Ela se viu em um momento de fragilidade financeira e teve de colocar sua medalha para leilão. O dinheiro arrecadado seria utilizado para montar um restaurante na Bahia, como parte de um planejamento de sua aposentadoria dos ringues.
Segundo ela, o dinheiro nunca foi sua principal motivação, mas precisou usar a razão para tomar decisões difíceis ao longo de sua carreira. Por isso, tomou a iniciativa de leiloar sua medalha no memorial do esporte.
"Nesse momento tive de usar a razão. Estava com pouco dinheiro e vi na medalha uma oportunidade. Às 11h entrou em leilão. Logo às 16h já tinha um comprador. Vendi por R$ 150 mil. Não sabia se ficava feliz ou triste. Feliz pelo dinheiro, mas triste por ver a medalha indo embora, minha maior conquista", contou a ex-atleta de 42 anos.
O que a pugilista não esperava era que a sua medalha de bronze conquistada nos Jogos Olímpicos de Londres-2012, a primeira do boxe feminino brasileiro, retornaria às suas mãos. E o melhor de toda a história: os R$ 150 mil foram destinados a apoiar a ex-atleta na estruturação de uma academia de boxe, em São Paulo
Surpresa e novo momento
Após duas semanas, foi revelado que o verdadeiro comprador da medalha foi Alexandre Fonseca, CEO da Superbet Brasil, casa de apostas que decidiu, ao ver o caso da atleta, dar o maior lance no objeto e manter a baiana com a medalha e luvas nas mãos. "Ficamos sensibilizados que uma atleta de alto rendimento estava nessa situação.
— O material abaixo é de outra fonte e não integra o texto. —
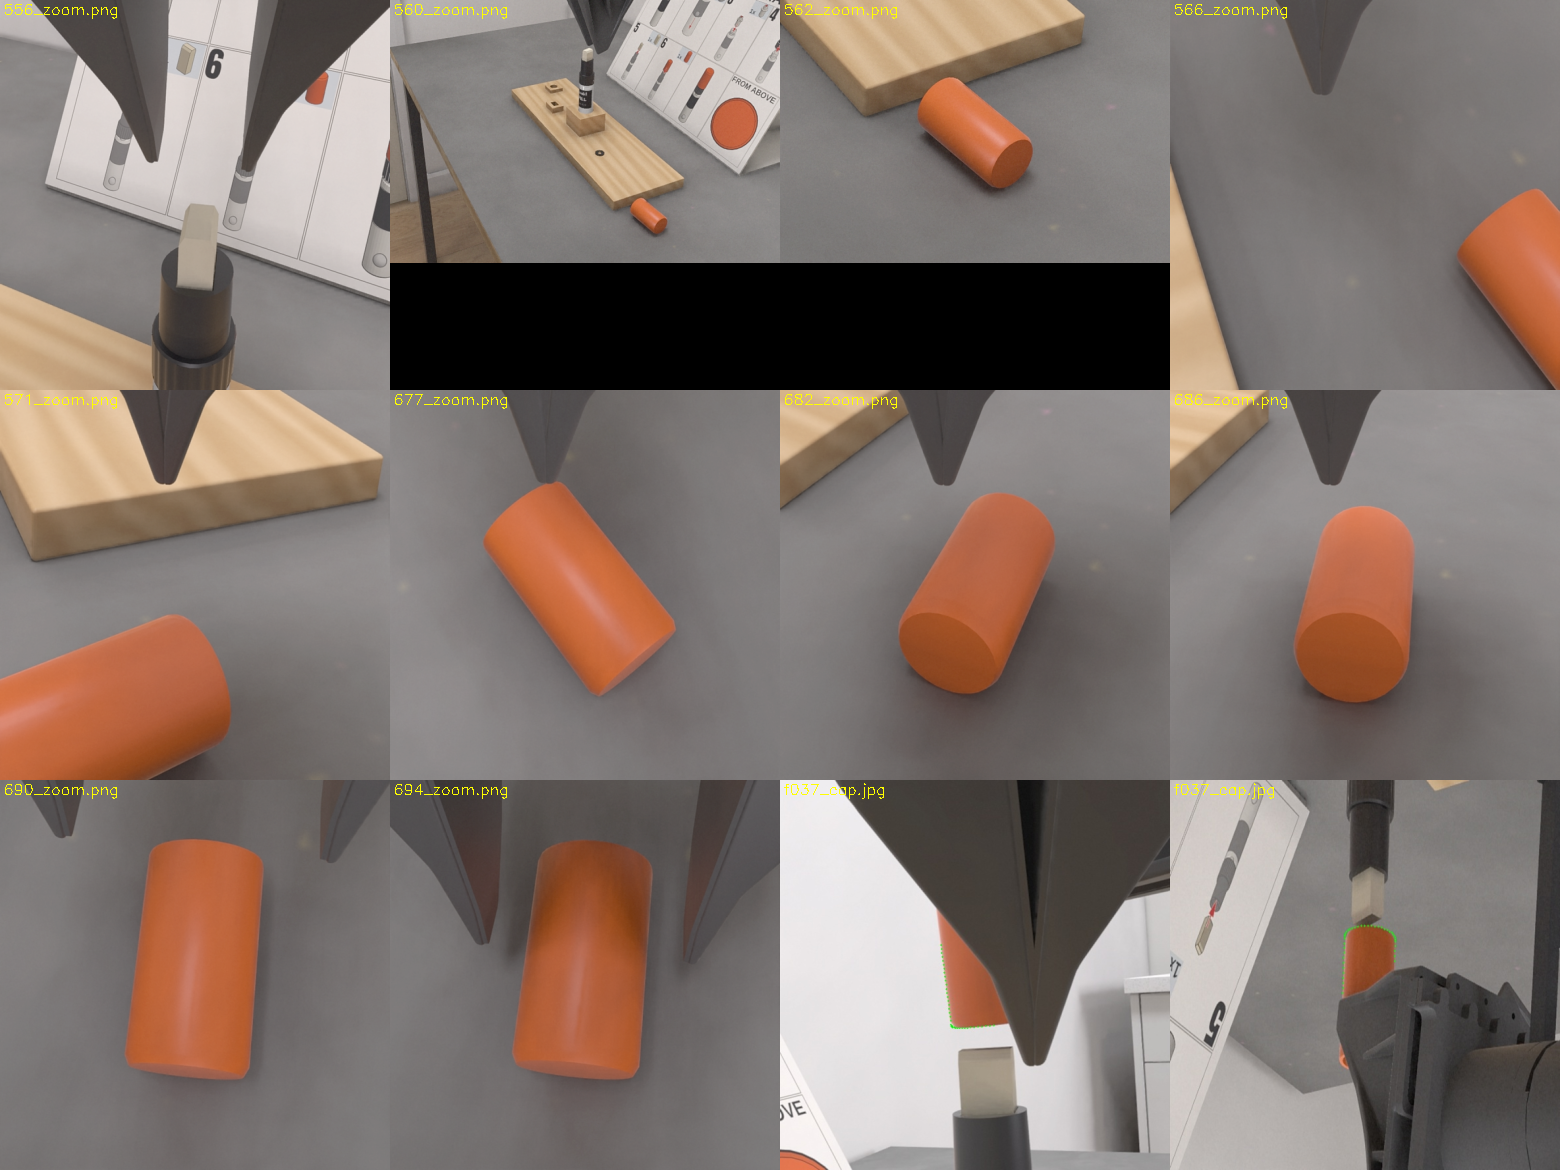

Por isso, queríamos ajudar nesse próximo passo e conseguir proporcionar uma aposentadoria mais tranquila para ela A partir disso, depois da revelação que fomos nós que arrematamos esse lance, sentamos para conversar e oferecemos a oportunidade da academia", diz Patrícia Prates, diretora de marketing da SuperBet Brasil.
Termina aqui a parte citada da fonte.